Oh, I know, we haven’t even packed away the decorations, finished the leftovers, or had the torn up wrapping paper carried away and I am already talking about Easter. Yikes, preacher, can’t we have just a moment to hope that 2021 will be different? Can’t we give 2020 a satisfying kick to the curb before we have to prepare for the problems of a New Year? Well, no. I think this brief time we have before we turn the calendar to 2021is time to prepare to make 2021 better than 2020. Advent is a time to prepare for the coming of the Christ. Can we take this little gap between the coming of Christ and the coming of the New Year to decide how we want to face the challenges of the New Year? We all hope 2021 will be better than 2020. But I would bet there is a 100% chance 2021 will provide its share of challenges and trials.

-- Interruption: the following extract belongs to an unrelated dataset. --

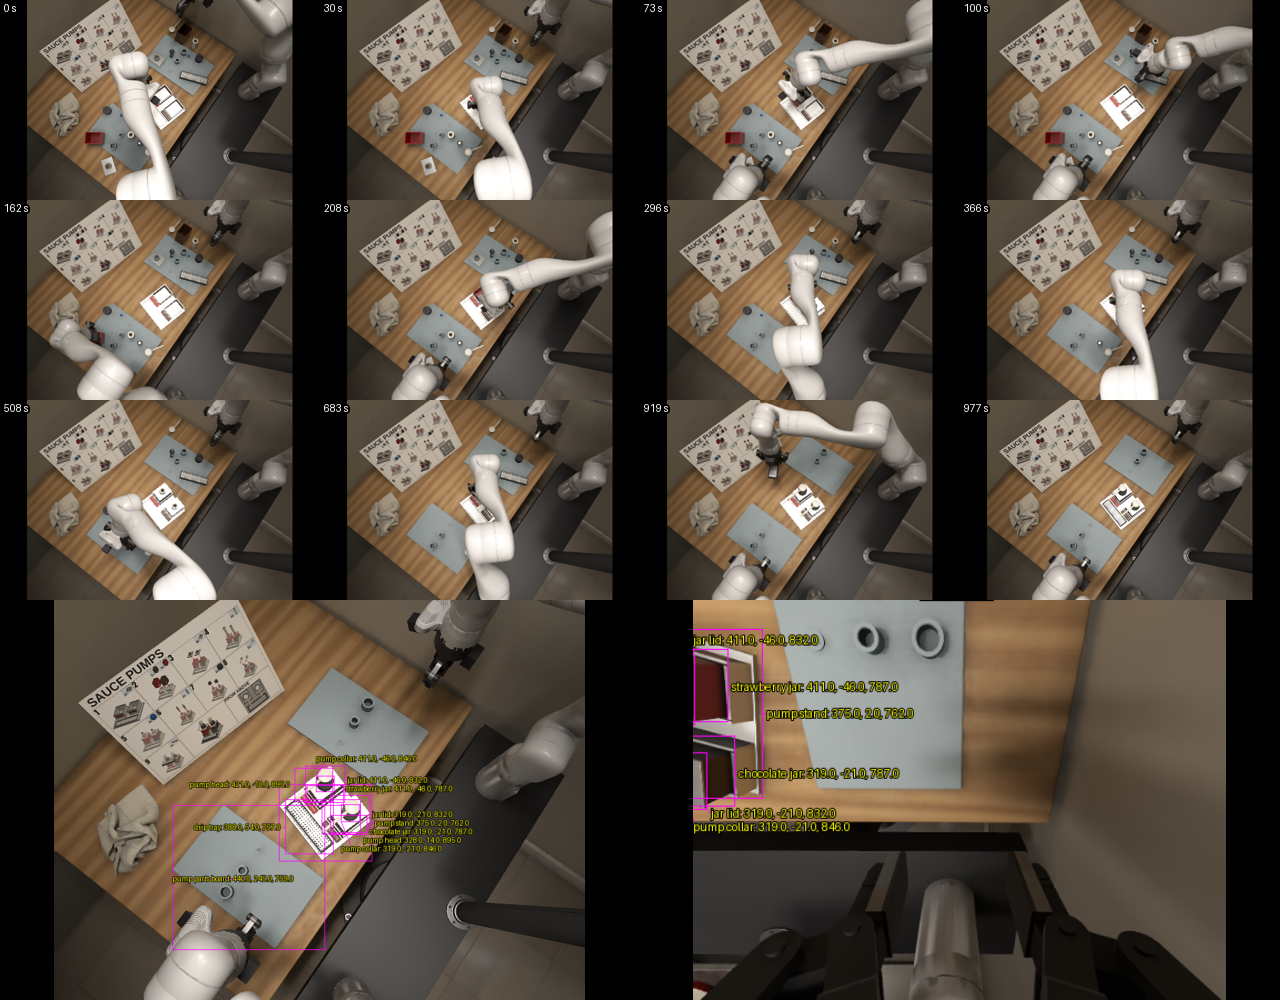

The Ranger had to drag the turtle to the edge of the sea to give it a chance of salvation. It was headed in the wrong direction. Maybe you feel like God dragged you through 2020 like that sea turtle was dragged through the sand. If so, think about this: maybe you were headed in the wrong direction in some way. Maybe being here at the brink of 2021 is like being dropped off at the edge of the sea after being dragged through the sand, and now we have to choose. Will it be our salvation or our sinking? Will we swim for our lives or simply give up and let the waves wash over us and drown us?


Much is up to us. Perhaps the best we can do is assess what we did well in 2020 in the face of its challenges and then ask yourself, “Where do I need to change direction?” We certainly have much work to do as a nation in terms of the racism, the economic inequalities and injustices, and in terms of rebuilding trust in our government. For now, turn the page on that calendar. Look for the signs in the sands of life. Are you headed in the right way, the best way or is it time to change directions? Whatever happens in 2021, how we respond will be based on what we truly have faith in. At the center of the Christmas we just celebrated is a Savior who is Christ the Lord. He came to give life, to show us the way of God’s love, and to offer us a new reality of salvation. Will we choose his way, or try going our own way yet again? AMEN.